Looming over the Duma race is the election next summer to replace President Boris Yeltsin - which has made the parliamentary vote even nastier.
Still, there are signs that Russian politics are becoming more stable. The new Duma may spend more time tackling issues, analysts say, a big change for a chamber notorious for incessant squabbling and occasional fist fights.
And while the Communists have a good chance of remaining the biggest party, centrist parties stand to do better, polls suggest, although they might not be able to form an effective alliance.
"These elections will lead to a political breakthrough," predicted Nikolai Petrov, an analyst at the Carnegie Moscow Center.
But if things are better in the new Duma, the election campaign has been full of the raucous rivalry that dominated the old chamber. In television elections ads, the main form of campaigning, parties compare their opponents to Josef Stalin and other dictators or suggest they have private yachts and own lots of stocks on Wall Street.
Parties rarely talk about platforms or how they would make life better in a land where the economy has been in decline for a decade, millions of workers go months without being paid and the health system, schools and other services are falling apart.
Instead, each party offers the same promise of tough leadership. The message appeals to many Russians, but there is also widespread disillusionment with politics.
"What's the point of voting. We need real leaders, but none of these politicians can fix things," said Mikhail Pankratov, an unemployed factory worker.
Altogether, 26 parties are competing in the election for the next Duma. Half of the Duma's 450 seats are filled on party lists, with groups getting more than 5 percent of the vote winning places. The other 225 seats are filled through races in electoral districts.
Opinion polls suggest up to sremlin Unity; the centrist, anti-Yeltsin Fatherland-All Russia; the social democratic Yabloko; the pro-market Union of Right Forces; and the bloc of flamboyant nationalist Vladimir Zhirinovsky.
The Duma has limited powers with the president appointing the prime minister and the Cabinet. It controls legislation and taxation, but the outgoing, Communist-dominated Duma spent the past four years quarreling with Yeltsin and losing every major confrontation with the president.
With Yeltsin barred from seeking a third term, the president's allies want to retain power by installing their own candidate and have seen the Duma vote as a first step.

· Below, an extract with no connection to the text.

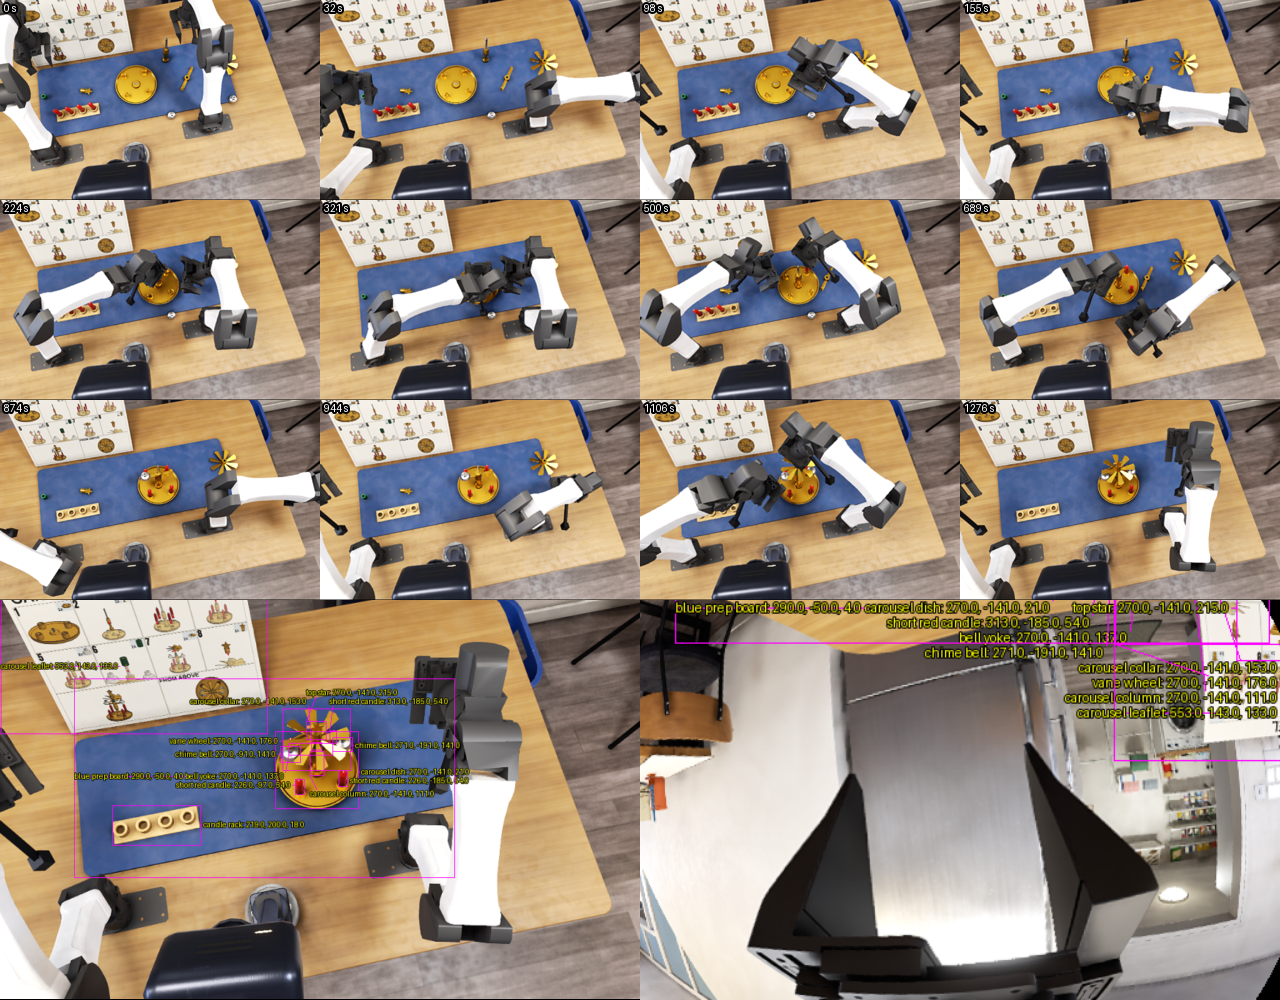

So far, the Kremlin's choice to succeed Yeltsin is Prime Minister Vladimir Putin, whose handling of the war against rebels in Chechnya turned him overnight from a minor bureaucrat into the country's most popular politician.
The Kremlin in September formed a new political party, Unity, to offset its lack of support in the Duma. Unity, which also promises strong leadership and has the Kremlin bankrolling its huge campaign, is running neck-and-neck with the Communists, each polling between 17 percent and 20 percent, according to the most recent polls.
Putin, an ex-KGB officer who comes across as a tough leader, has backed Unity, headed by another man of action, Emergency Situations Minister Sergei Shoigu, one of the few popular ministers in the government.
The Kremlin has used state-controlled television to mount a slur campaign against the rival Fatherland-All Russia, headed by ex-Prime Minister Yevgeny Primakov and Moscow Mayor Yuri Luzhkov, both prominent presidential aspirants and Yeltsin opponents. News programs on state TV allege that Luzhkov is corrupt and portray the 70-year-old Primakov as too ill to hold office.
The Kremlin's campaign appears to have worked. After briefly soaring in opinion polls during the summer, Fatherland has slumped while Unity has taken off. Some analysts warn opinion polls are too crude to be reliable or are biased, but their track record is generally good.
Despite the seamy election campaign, many analysts say democracy is taking hold because all the main political parties accept that power must be transferred by the ballot.
Voting begins in the Russian Far East at 8pm GMT today and ends at 6pm GMT tomorrow in the western region of Kalingrad. The preliminary results are expected at 7am GMT on Monday.